Net Cash Provided by Financing Activities As we have had no revenues since inception, we have financed our operations primarily through private placements of our stock and debt. Financing activities in the year ended December 31, 2012 provided cash of $1,366,000 compared to $1,537,000 in the year ended December 31, 2011. In the period from inception on July 27, 1999 to December 31, 2011, financing activities provided net cash of $16,265,000 primarily from the sale of our equity securities.

Critical Accounting Policies
Our consolidated financial statements and accompanying notes have been prepared in accordance with United States generally accepted accounting principles applied on a consistent basis. The preparation of financial statements in conformity with U.S. generally accepted accounting principles requires management to make estimates and assumptions that affect the reported amounts of assets and liabilities, the disclosure of contingent assets and liabilities at the date of the financial statements and the reported amounts of revenues and expenses during the reporting periods.

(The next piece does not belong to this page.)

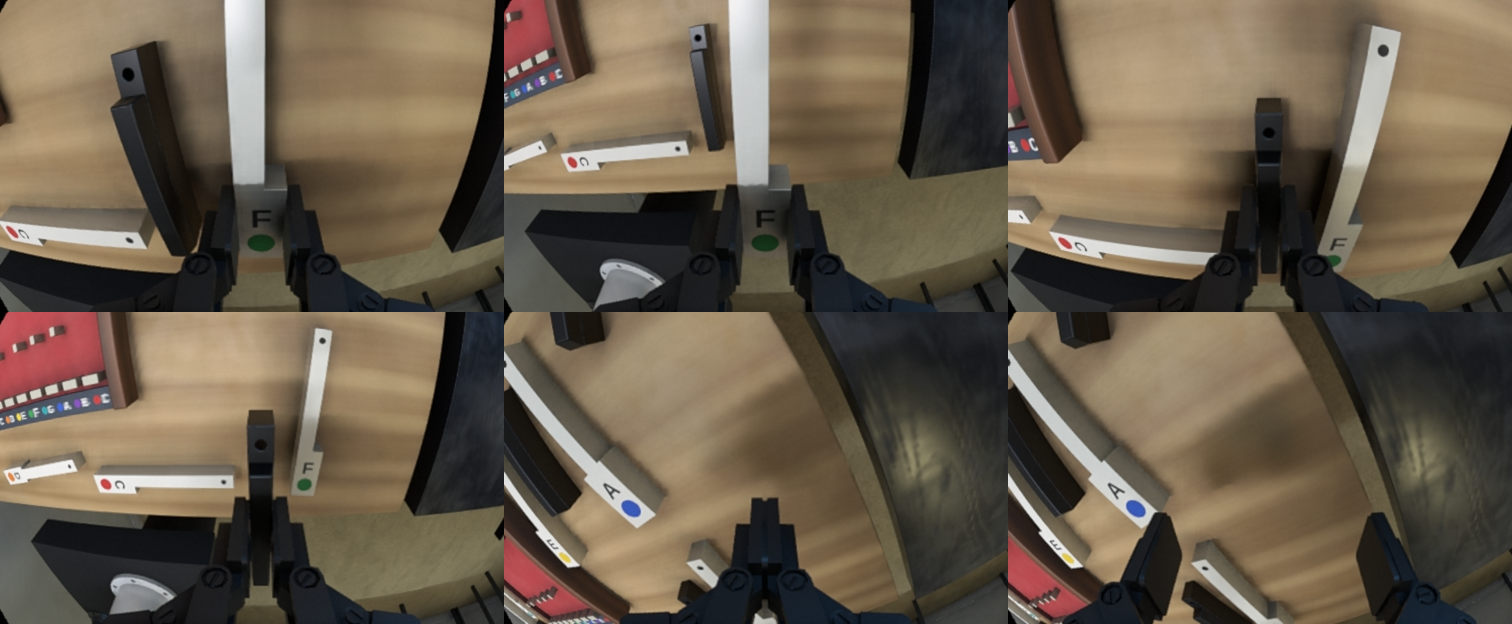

We regularly evaluate the accounting policies and estimates that we use to prepare our consolidated financial statements. In general, management's estimates are based on historical experience, on information from third party professionals, and on various other assumptions that are believed to be reasonable under the facts and circumstances. Actual results could differ from those estimates made by management.

See Note 2 of our consolidated financial statements for our year ended December 31, 2012 for a summary of significant accounting policies.

Off-Balance Sheet Arrangements
We have not entered into any off-balance sheet arrangements that have or are reasonably likely to have a current or future effect on our financial condition, changes of financial condition, revenues, expenses, results of operations, liquidity, capital expenditures or capital resources that is material to investors.